“Aquel amigo de mis hermanos que estudiaba en el Pilar sostenía que tanto las derechas como las izquierdas eran una birria impresentable, y que él, si pudiese, sacudiría lo mismo a unos que a otros.
—¿A todos los sacudirías?
—¡Hombre!, a todos, no.
Ponía mucho empeño en que aprendiésemos una música nueva que nos canturreaba con gran secreto; según él, era una música peligrosa: el Cara al sol.
—Que no os la oigan cantar en vuestro barrio, ¿eh?

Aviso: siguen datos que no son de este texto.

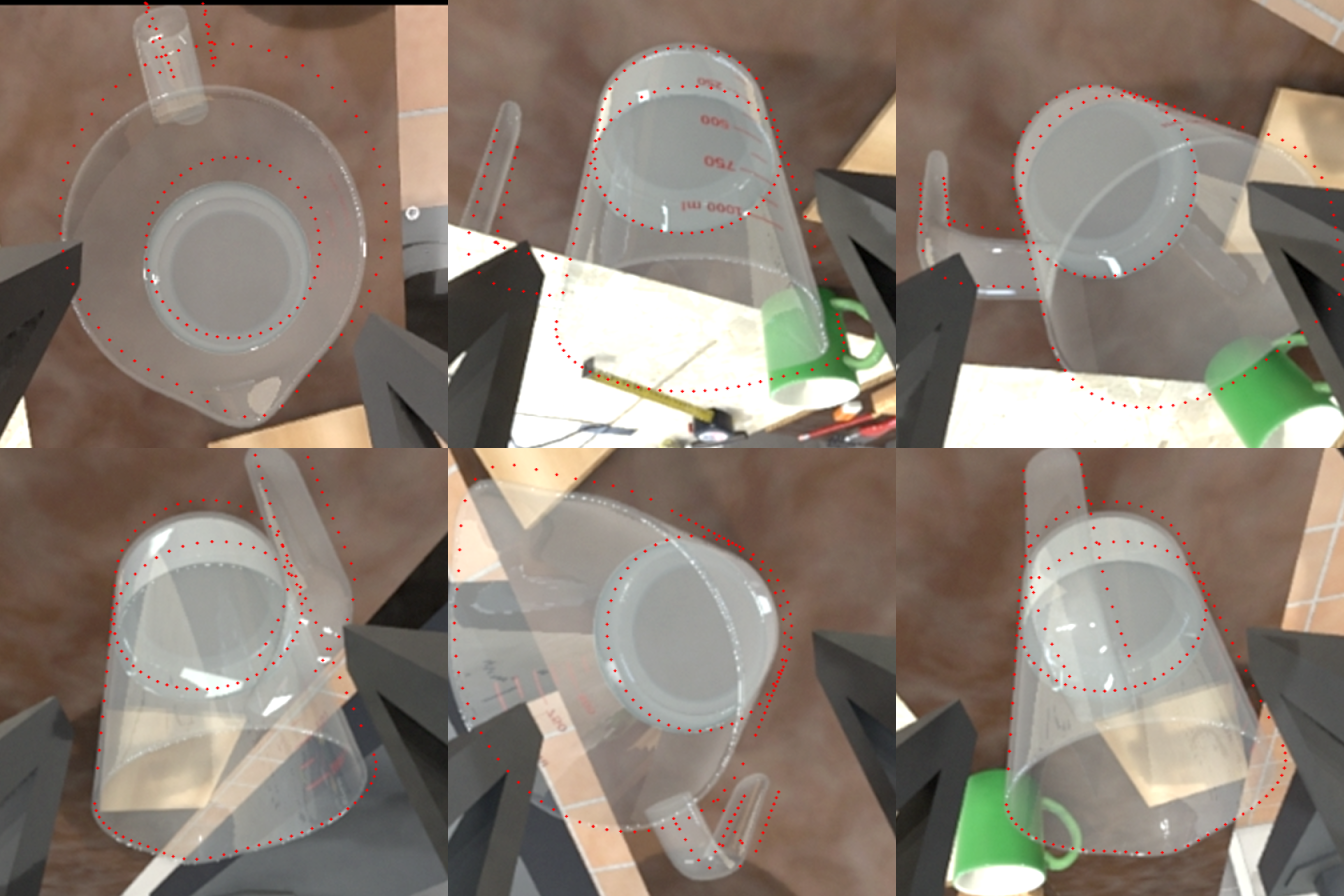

Una de las cuestiones más complicadas era dónde y ante quién se debía cantar cada himno; hasta cada copla. Porque también había cplas de derechas y coplas de izquierdas, de clase alta, de clase media, de clase baja. Si te equivocabas de auditorio, habías cometido una provocación. Y si cometías una provocación te podía hacer, cualquiera, cualquier barbaridad.
A un chico del coro que estaba ensayando con el padre Bruno, maestro de música litúrgica, las canciones de la misa, le sacudieron una paliza por ir cantando a voces el Tú reinarás. Llegó al colegio hecho no un «corazón santo», sino un cristo. Bueno, pues Josemari y Manolo se pasaron todo el rato, hasta que llegamos a casa, discutiendo si lo habían zurrado por monárquico o por devoto del Sagrado Corazón.”
Una novela deliciosa, sencilla, que consigue transmitir la ingenuidad y frescura de las vivencias y emociones de un niño de 7 años, de clase media, que vive en el Madrid republicano los 3 años de nuestra trágica guerra civil.
Joaquín Aguirre Bellver (Madrid 1926- Alicante 2005) inició su andadura profesional en 1954 en el periódico Madrid. Como periodista, su nombre quedará asociado a la crónica parlamentaria. En 1964 se incorpora al diario Pueblo, en donde realizará “Por los pasillos de las Cortes”, que se convertirá en una de las secciones más leídas. Posteriormente, sería durante años redactor del diario El Alcazar.
Compaginó siempre el periodismo con la literatura, tanto de ficción como ensayos. Sus libros para jóvenes obtuvieron importantes premios, como el Premio Lazarillo por El Juglar del Cid (1961), o el de la Comisión Católica de la Infancia por El Bordón y la Estrella (1962) . Realizó adaptaciones infantiles de obras como el Quijote y la Odisea. En 1964, la película Miguelín, basada en su primera novela, fue premiada en el Festival de Cannes como mejor película juvenil. A partir de los años ochenta publica sus estudios: España libre (1982); España, un pueblo, una idea (1983) y Sin miedo al futuro(1983).
En la década de los noventa, una vez jubilado del periodismo activo, será cuando desarrolle sus estudios sobre los grandes escritores del siglo de Oro, con títulos como El borrador de Cervantes, El estilo de Tirant lo Blanch, Los secretos de La Celestina, El borrador del Lazarillo, Cómo se escribió el Quijote y Azorín, cronista parlamentario.